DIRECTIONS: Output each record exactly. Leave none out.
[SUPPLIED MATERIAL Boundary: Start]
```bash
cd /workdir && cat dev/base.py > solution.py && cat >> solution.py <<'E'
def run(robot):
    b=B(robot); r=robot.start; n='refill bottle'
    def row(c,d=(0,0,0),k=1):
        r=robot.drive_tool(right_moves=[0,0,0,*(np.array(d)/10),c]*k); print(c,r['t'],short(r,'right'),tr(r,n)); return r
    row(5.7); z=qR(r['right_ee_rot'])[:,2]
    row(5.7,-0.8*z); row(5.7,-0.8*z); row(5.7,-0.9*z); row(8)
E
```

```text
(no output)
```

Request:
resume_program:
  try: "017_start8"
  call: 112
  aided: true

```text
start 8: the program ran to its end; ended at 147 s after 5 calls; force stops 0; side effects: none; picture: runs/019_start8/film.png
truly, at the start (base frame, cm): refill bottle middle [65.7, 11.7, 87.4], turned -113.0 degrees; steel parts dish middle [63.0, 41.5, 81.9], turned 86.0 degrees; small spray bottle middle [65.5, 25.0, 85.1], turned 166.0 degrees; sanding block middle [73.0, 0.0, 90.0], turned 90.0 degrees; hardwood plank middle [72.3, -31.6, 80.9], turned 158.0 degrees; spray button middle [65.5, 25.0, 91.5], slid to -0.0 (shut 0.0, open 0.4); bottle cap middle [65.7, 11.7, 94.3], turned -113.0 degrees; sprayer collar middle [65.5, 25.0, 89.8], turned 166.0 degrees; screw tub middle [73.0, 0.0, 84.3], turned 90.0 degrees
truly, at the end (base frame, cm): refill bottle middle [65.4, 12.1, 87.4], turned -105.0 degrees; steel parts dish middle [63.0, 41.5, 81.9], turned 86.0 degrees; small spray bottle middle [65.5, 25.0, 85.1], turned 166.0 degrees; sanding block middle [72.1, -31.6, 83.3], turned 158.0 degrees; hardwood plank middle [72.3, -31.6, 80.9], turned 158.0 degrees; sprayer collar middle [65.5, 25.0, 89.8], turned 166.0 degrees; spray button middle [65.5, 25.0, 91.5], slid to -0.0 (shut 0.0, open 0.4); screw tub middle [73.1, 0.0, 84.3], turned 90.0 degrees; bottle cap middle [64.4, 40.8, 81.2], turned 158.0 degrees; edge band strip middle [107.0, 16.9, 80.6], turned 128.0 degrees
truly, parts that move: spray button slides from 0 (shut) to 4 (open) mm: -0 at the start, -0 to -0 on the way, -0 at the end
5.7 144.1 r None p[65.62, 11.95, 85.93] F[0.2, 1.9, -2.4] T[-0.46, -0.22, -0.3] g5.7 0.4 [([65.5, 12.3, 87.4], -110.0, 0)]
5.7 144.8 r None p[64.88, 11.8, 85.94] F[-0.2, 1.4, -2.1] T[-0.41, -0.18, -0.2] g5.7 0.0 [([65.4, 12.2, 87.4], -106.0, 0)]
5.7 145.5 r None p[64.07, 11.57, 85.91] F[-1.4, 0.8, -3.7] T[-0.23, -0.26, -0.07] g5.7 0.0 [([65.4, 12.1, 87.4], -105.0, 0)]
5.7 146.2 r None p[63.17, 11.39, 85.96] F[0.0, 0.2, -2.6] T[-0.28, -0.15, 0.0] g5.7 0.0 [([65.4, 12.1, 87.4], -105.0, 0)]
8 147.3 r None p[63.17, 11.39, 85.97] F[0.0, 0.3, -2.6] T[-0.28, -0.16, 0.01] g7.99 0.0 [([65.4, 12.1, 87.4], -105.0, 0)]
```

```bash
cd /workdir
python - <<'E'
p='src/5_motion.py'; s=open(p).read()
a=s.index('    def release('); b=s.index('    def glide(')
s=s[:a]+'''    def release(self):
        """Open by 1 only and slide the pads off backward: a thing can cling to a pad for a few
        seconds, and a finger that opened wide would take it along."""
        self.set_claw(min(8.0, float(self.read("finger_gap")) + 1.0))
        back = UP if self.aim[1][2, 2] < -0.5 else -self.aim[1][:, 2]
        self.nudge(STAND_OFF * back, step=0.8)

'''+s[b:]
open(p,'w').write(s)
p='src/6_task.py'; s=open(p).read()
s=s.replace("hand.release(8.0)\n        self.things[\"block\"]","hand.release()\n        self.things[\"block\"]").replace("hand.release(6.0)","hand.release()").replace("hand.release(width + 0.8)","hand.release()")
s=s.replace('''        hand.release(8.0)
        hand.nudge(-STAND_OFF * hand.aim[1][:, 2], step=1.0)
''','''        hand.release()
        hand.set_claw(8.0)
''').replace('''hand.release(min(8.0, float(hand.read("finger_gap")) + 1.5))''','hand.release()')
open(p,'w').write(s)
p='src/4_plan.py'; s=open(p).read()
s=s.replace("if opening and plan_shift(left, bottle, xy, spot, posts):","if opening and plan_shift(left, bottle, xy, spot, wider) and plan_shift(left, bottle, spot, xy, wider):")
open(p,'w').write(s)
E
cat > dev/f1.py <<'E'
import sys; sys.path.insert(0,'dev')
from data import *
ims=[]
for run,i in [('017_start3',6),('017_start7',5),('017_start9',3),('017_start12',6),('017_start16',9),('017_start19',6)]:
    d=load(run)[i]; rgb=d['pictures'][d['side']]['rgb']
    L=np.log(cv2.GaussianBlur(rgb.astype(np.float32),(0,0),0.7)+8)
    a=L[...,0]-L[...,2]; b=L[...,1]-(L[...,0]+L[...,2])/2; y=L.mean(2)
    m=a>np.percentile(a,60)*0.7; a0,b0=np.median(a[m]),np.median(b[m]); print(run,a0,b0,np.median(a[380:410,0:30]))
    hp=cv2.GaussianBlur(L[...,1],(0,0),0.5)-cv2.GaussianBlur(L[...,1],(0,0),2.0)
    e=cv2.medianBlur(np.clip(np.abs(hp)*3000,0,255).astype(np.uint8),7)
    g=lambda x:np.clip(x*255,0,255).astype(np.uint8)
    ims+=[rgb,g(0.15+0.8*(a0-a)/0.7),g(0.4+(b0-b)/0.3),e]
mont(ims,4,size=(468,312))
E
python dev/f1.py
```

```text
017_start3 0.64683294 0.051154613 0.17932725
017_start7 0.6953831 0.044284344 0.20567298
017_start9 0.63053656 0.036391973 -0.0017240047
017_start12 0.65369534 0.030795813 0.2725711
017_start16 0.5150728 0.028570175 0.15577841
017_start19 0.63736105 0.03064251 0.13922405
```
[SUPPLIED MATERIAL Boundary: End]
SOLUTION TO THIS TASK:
```bash
cd /workdir && cat dev/base.py > solution.py && cat >> solution.py <<'E'
def run(robot):
    b=B(robot); r=robot.start; n='refill bottle'
    def row(c,d=(0,0,0),k=1):
        r=robot.drive_tool(right_moves=[0,0,0,*(np.array(d)/10),c]*k); print(c,r['t'],short(r,'right'),tr(r,n)); return r
    row(5.7); z=qR(r['right_ee_rot'])[:,2]
    row(5.7,-0.8*z); row(5.7,-0.8*z); row(5.7,-0.9*z); row(8)
E
```

```text
(no output)
```

Request:
resume_program:
  try: "017_start8"
  call: 112
  aided: true

```text
start 8: the program ran to its end; ended at 147 s after 5 calls; force stops 0; side effects: none; picture: runs/019_start8/film.png
truly, at the start (base frame, cm): refill bottle middle [65.7, 11.7, 87.4], turned -113.0 degrees; steel parts dish middle [63.0, 41.5, 81.9], turned 86.0 degrees; small spray bottle middle [65.5, 25.0, 85.1], turned 166.0 degrees; sanding block middle [73.0, 0.0, 90.0], turned 90.0 degrees; hardwood plank middle [72.3, -31.6, 80.9], turned 158.0 degrees; spray button middle [65.5, 25.0, 91.5], slid to -0.0 (shut 0.0, open 0.4); bottle cap middle [65.7, 11.7, 94.3], turned -113.0 degrees; sprayer collar middle [65.5, 25.0, 89.8], turned 166.0 degrees; screw tub middle [73.0, 0.0, 84.3], turned 90.0 degrees
truly, at the end (base frame, cm): refill bottle middle [65.4, 12.1, 87.4], turned -105.0 degrees; steel parts dish middle [63.0, 41.5, 81.9], turned 86.0 degrees; small spray bottle middle [65.5, 25.0, 85.1], turned 166.0 degrees; sanding block middle [72.1, -31.6, 83.3], turned 158.0 degrees; hardwood plank middle [72.3, -31.6, 80.9], turned 158.0 degrees; sprayer collar middle [65.5, 25.0, 89.8], turned 166.0 degrees; spray button middle [65.5, 25.0, 91.5], slid to -0.0 (shut 0.0, open 0.4); screw tub middle [73.1, 0.0, 84.3], turned 90.0 degrees; bottle cap middle [64.4, 40.8, 81.2], turned 158.0 degrees; edge band strip middle [107.0, 16.9, 80.6], turned 128.0 degrees
truly, parts that move: spray button slides from 0 (shut) to 4 (open) mm: -0 at the start, -0 to -0 on the way, -0 at the end
5.7 144.1 r None p[65.62, 11.95, 85.93] F[0.2, 1.9, -2.4] T[-0.46, -0.22, -0.3] g5.7 0.4 [([65.5, 12.3, 87.4], -110.0, 0)]
5.7 144.8 r None p[64.88, 11.8, 85.94] F[-0.2, 1.4, -2.1] T[-0.41, -0.18, -0.2] g5.7 0.0 [([65.4, 12.2, 87.4], -106.0, 0)]
5.7 145.5 r None p[64.07, 11.57, 85.91] F[-1.4, 0.8, -3.7] T[-0.23, -0.26, -0.07] g5.7 0.0 [([65.4, 12.1, 87.4], -105.0, 0)]
5.7 146.2 r None p[63.17, 11.39, 85.96] F[0.0, 0.2, -2.6] T[-0.28, -0.15, 0.0] g5.7 0.0 [([65.4, 12.1, 87.4], -105.0, 0)]
8 147.3 r None p[63.17, 11.39, 85.97] F[0.0, 0.3, -2.6] T[-0.28, -0.16, 0.01] g7.99 0.0 [([65.4, 12.1, 87.4], -105.0, 0)]
```

```bash
cd /workdir
python - <<'E'
p='src/5_motion.py'; s=open(p).read()
a=s.index('    def release('); b=s.index('    def glide(')
s=s[:a]+'''    def release(self):
        """Open by 1 only and slide the pads off backward: a thing can cling to a pad for a few
        seconds, and a finger that opened wide would take it along."""
        self.set_claw(min(8.0, float(self.read("finger_gap")) + 1.0))
        back = UP if self.aim[1][2, 2] < -0.5 else -self.aim[1][:, 2]
        self.nudge(STAND_OFF * back, step=0.8)

'''+s[b:]
open(p,'w').write(s)
p='src/6_task.py'; s=open(p).read()
s=s.replace("hand.release(8.0)\n        self.things[\"block\"]","hand.release()\n        self.things[\"block\"]").replace("hand.release(6.0)","hand.release()").replace("hand.release(width + 0.8)","hand.release()")
s=s.replace('''        hand.release(8.0)
        hand.nudge(-STAND_OFF * hand.aim[1][:, 2], step=1.0)
''','''        hand.release()
        hand.set_claw(8.0)
''').replace('''hand.release(min(8.0, float(hand.read("finger_gap")) + 1.5))''','hand.release()')
open(p,'w').write(s)
p='src/4_plan.py'; s=open(p).read()
s=s.replace("if opening and plan_shift(left, bottle, xy, spot, posts):","if opening and plan_shift(left, bottle, xy, spot, wider) and plan_shift(left, bottle, spot, xy, wider):")
open(p,'w').write(s)
E
cat > dev/f1.py <<'E'
import sys; sys.path.insert(0,'dev')
from data import *
ims=[]
for run,i in [('017_start3',6),('017_start7',5),('017_start9',3),('017_start12',6),('017_start16',9),('017_start19',6)]:
    d=load(run)[i]; rgb=d['pictures'][d['side']]['rgb']
    L=np.log(cv2.GaussianBlur(rgb.astype(np.float32),(0,0),0.7)+8)
    a=L[...,0]-L[...,2]; b=L[...,1]-(L[...,0]+L[...,2])/2; y=L.mean(2)
    m=a>np.percentile(a,60)*0.7; a0,b0=np.median(a[m]),np.median(b[m]); print(run,a0,b0,np.median(a[380:410,0:30]))
    hp=cv2.GaussianBlur(L[...,1],(0,0),0.5)-cv2.GaussianBlur(L[...,1],(0,0),2.0)
    e=cv2.medianBlur(np.clip(np.abs(hp)*3000,0,255).astype(np.uint8),7)
    g=lambda x:np.clip(x*255,0,255).astype(np.uint8)
    ims+=[rgb,g(0.15+0.8*(a0-a)/0.7),g(0.4+(b0-b)/0.3),e]
mont(ims,4,size=(468,312))
E
python dev/f1.py
```

```text
017_start3 0.64683294 0.051154613 0.17932725
017_start7 0.6953831 0.044284344 0.20567298
017_start9 0.63053656 0.036391973 -0.0017240047
017_start12 0.65369534 0.030795813 0.2725711
017_start16 0.5150728 0.028570175 0.15577841
017_start19 0.63736105 0.03064251 0.13922405
```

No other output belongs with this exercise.